容见怔了怔“这是你小时候绣的,不是很珍贵很有纪念价值吗”
容见就是很普通的那一类人,会因为某样物品寄托了当时的感情而觉得珍贵。
所以明野自己绣的,想要赚钱而最终放弃了的帕子也那么与众不同,应该好好保存。
然而这个帕子似乎因为他的存在而饱经磨难。沾了口脂,染过鲜血,前面的倒还好,都没留下什么痕迹,现在碰上了墨汁,怕是洗不掉了。
想到这里,容见蹙起眉,眼睛湿漉漉的,很有些伤心道“怎么办帕子弄脏了,这次不会洗不干净了吧”
明野真是不明白这个人,他也有不能了解的事“殿下怎么会为了这样一块旧帕子而伤心”
容见还在想怎么将这块帕子复原如初,没有想好该怎么回答。
明野拾起帕子,语气依旧是平静的“殿下用的墨是最好的,但凡是布帛绸缎,沾了这样的墨汁,都是洗不掉的。”
一瞬间,容见可真是心如死灰。
明野道“不过有别的法子可以试试,殿下等等。”
等待的时间,容见觉得很漫长。
不知过了多久,明野提了两样东西回来,打开来,是一红一绿的两盒颜料。
容见问“怎么了”
明野问“殿下会画吗”
容见不明所以,茫然道“不会。”
明野应了一声,他取了两只新笔,低声道“冒犯了。”
容见不知道什么冒犯,然而下一瞬明野就将蘸了颜料的笔塞入自己手中,而自己的手也被明野的握住。
明野的体温很低,手指都是凉的,容见微微瑟缩了一下,放松下来,任由明野握住。
他要做什么呢
明野握着他的手,用颜料在那块帕子上涂抹,他说“本来是该用金粉的,不过太贵,倒是余了些朱砂。”

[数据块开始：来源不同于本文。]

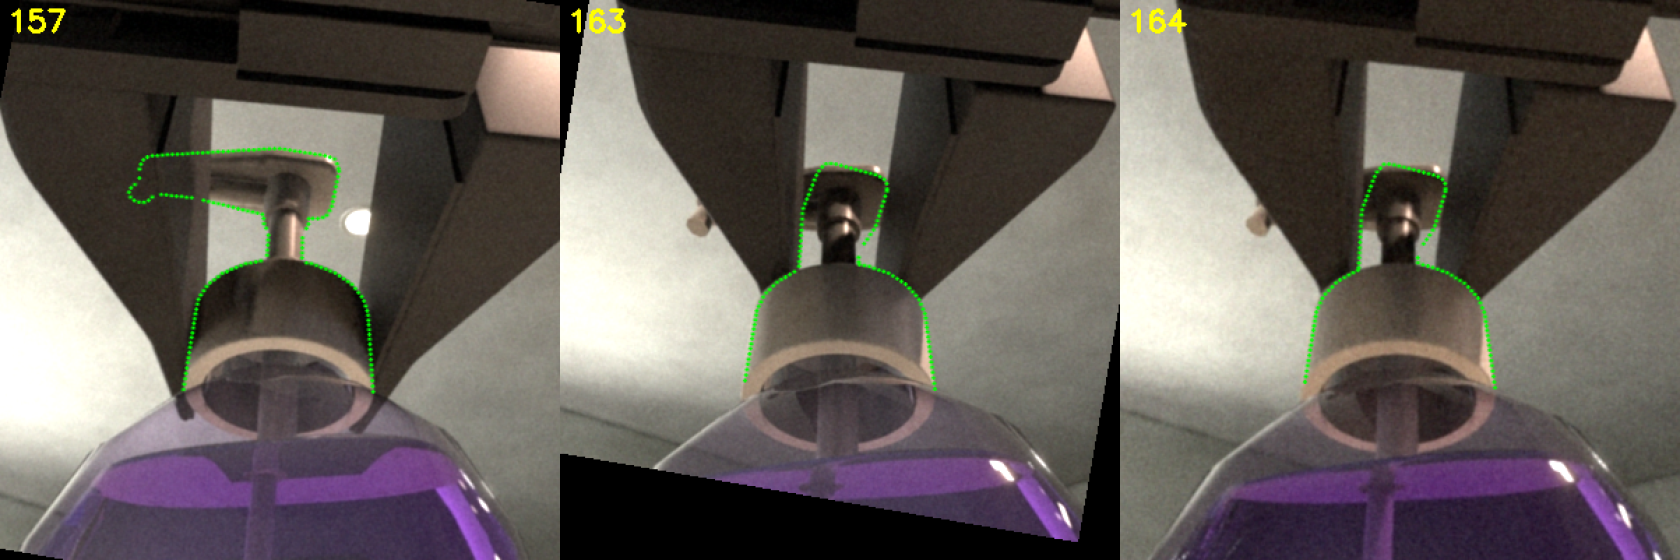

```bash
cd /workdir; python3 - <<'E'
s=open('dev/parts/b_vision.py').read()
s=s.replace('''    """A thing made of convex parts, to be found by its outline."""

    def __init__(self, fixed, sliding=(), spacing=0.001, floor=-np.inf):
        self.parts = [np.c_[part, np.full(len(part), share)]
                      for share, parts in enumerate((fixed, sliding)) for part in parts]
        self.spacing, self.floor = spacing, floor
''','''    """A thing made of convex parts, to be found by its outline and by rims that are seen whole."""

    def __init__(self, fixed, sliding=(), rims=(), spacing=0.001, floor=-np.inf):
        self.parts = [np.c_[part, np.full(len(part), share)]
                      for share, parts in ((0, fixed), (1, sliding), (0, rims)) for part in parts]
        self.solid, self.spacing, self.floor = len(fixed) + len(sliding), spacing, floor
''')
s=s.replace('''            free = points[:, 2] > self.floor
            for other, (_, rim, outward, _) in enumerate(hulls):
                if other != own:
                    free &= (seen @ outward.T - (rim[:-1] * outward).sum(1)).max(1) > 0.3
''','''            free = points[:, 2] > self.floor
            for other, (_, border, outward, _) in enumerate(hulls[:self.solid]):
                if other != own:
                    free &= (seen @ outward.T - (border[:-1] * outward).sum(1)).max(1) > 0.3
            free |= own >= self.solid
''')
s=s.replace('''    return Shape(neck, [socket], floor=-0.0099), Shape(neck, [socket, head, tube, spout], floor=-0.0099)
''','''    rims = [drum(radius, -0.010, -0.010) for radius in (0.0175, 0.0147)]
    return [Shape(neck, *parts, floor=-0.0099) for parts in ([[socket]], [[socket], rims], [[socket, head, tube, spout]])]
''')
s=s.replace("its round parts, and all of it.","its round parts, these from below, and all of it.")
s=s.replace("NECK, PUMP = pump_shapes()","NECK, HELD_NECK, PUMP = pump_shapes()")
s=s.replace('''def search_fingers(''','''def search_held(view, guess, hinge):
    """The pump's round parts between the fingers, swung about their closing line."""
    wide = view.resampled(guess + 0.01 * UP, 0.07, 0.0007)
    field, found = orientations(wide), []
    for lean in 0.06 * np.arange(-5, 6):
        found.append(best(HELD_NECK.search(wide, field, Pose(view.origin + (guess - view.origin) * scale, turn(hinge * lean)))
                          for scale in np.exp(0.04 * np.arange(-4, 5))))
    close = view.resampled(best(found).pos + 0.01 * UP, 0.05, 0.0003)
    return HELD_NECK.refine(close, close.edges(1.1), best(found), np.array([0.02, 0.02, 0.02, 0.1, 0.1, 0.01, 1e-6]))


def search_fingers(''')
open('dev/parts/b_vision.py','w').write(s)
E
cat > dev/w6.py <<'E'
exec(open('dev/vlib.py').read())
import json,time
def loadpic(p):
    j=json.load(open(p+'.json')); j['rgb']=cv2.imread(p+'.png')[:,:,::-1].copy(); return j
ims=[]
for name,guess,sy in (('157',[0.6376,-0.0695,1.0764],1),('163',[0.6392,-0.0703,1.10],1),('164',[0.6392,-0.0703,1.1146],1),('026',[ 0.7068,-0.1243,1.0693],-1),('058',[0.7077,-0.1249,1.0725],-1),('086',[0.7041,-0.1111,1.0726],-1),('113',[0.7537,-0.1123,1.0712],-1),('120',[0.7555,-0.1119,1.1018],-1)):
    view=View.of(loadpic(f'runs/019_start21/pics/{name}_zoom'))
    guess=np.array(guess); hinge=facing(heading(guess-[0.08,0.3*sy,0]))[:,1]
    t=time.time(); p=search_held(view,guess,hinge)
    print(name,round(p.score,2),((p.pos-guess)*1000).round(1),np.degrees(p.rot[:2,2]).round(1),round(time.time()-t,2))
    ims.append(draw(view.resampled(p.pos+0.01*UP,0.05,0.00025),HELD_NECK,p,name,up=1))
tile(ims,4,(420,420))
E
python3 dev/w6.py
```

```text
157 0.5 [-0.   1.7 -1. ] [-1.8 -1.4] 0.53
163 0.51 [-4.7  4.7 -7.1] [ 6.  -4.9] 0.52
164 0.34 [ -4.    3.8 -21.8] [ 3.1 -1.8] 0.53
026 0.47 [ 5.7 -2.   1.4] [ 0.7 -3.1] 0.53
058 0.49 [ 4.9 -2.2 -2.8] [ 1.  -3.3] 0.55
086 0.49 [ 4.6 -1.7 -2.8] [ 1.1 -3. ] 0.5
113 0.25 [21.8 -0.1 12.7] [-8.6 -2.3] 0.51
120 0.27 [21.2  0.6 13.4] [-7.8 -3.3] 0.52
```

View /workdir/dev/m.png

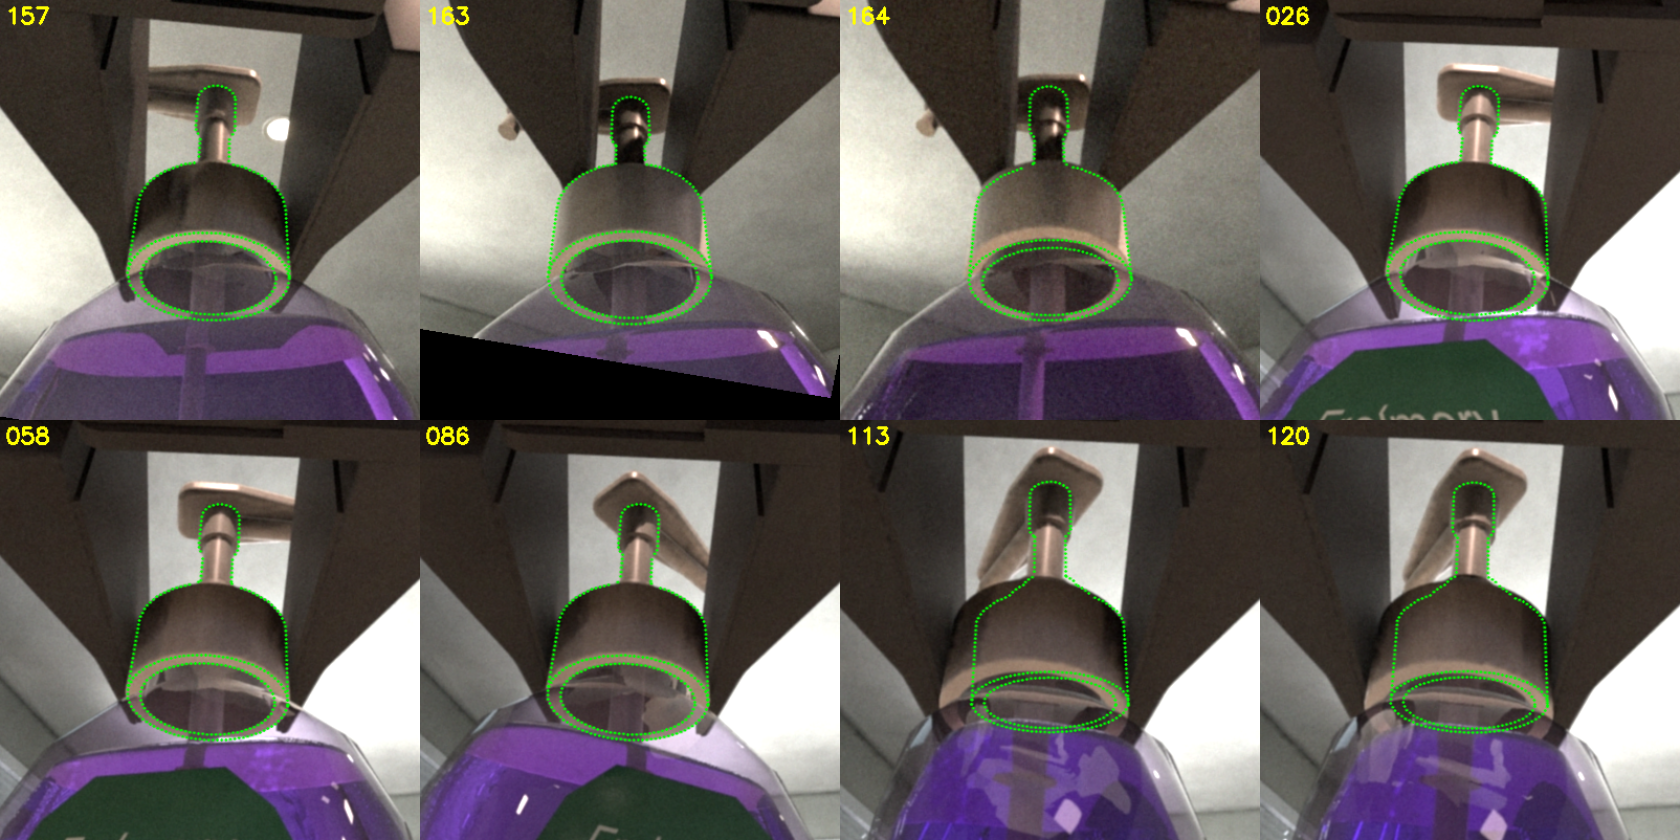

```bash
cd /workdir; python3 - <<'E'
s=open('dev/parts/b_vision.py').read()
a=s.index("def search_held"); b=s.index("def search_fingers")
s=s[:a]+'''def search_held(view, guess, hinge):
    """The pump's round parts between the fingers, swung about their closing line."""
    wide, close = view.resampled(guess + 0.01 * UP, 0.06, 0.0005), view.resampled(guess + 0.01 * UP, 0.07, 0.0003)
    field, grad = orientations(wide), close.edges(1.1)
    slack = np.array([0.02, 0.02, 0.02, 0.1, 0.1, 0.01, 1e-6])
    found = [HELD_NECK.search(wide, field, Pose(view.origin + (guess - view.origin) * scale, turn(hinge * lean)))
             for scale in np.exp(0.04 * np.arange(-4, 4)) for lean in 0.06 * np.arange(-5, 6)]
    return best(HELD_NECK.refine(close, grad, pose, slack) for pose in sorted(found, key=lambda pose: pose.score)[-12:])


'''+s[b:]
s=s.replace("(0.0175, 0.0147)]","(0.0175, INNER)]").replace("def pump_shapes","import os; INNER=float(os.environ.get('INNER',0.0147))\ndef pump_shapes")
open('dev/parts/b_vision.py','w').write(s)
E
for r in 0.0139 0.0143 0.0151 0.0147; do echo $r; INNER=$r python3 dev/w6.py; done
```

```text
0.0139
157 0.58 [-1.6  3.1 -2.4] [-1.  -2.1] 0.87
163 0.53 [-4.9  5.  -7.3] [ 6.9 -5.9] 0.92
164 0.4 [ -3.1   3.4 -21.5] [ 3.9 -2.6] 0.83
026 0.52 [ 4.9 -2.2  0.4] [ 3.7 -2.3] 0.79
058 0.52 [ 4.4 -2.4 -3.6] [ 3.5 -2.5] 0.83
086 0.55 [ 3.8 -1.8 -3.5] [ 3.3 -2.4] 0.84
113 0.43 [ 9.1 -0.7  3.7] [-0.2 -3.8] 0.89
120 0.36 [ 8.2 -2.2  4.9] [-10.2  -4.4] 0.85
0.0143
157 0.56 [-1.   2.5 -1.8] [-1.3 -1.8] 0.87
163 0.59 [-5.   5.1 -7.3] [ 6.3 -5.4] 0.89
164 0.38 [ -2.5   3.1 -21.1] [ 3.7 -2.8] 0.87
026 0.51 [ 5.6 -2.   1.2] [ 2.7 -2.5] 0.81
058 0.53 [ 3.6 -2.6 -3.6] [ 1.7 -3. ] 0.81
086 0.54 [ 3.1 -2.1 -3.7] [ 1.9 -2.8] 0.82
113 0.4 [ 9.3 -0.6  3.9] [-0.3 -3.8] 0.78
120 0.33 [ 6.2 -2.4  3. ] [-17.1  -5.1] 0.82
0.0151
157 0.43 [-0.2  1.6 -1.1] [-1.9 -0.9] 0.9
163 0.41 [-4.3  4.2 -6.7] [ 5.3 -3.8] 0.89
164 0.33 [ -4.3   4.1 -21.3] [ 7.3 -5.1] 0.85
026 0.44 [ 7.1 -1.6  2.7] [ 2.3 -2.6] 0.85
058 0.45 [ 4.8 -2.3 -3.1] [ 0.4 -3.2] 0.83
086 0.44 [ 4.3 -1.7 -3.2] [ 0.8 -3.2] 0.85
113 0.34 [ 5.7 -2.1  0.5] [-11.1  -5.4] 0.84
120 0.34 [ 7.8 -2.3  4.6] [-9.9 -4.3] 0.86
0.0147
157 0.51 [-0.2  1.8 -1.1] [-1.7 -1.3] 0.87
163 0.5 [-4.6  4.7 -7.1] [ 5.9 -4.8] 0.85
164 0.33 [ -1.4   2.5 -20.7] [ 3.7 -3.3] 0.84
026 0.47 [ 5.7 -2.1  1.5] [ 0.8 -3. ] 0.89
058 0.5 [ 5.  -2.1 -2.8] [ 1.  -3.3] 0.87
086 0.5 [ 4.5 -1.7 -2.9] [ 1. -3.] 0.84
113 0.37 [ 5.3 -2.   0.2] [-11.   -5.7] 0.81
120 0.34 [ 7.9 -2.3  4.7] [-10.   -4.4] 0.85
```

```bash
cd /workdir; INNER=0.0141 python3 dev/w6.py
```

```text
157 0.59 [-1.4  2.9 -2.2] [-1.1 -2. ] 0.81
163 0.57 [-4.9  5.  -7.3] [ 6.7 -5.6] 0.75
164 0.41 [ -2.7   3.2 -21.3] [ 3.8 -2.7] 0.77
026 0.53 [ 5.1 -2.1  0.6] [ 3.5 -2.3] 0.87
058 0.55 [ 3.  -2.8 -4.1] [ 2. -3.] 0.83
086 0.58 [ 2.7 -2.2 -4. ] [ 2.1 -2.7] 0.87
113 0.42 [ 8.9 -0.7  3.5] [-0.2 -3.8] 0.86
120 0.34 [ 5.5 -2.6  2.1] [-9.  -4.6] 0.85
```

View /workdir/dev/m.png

容见很快明白他的意思,自己被明野握住的手,顺着帕子上的痕迹,慢慢晕染开一簇斜着入墙的桂枝。
但枝头的桂花不是金色,而成了浓烈的朱砂红。
明野的动作很快,他松开手,尝试以容见的思维哄这个他不能理解的人“以后臣再看到这块帕子,就会想到殿下为臣画的这树桂枝了。”
其实明野并不会在意那些人生中曾经发生过的事,但他的记性很好,他总是会记住。而在看到这块帕子时,他会想到的可能是容见看向自己的眼睛,那些他现在还不能明白的东西。
容见猝然抬起头,他的指尖蜷缩着,心脏猛烈地跳动了几下。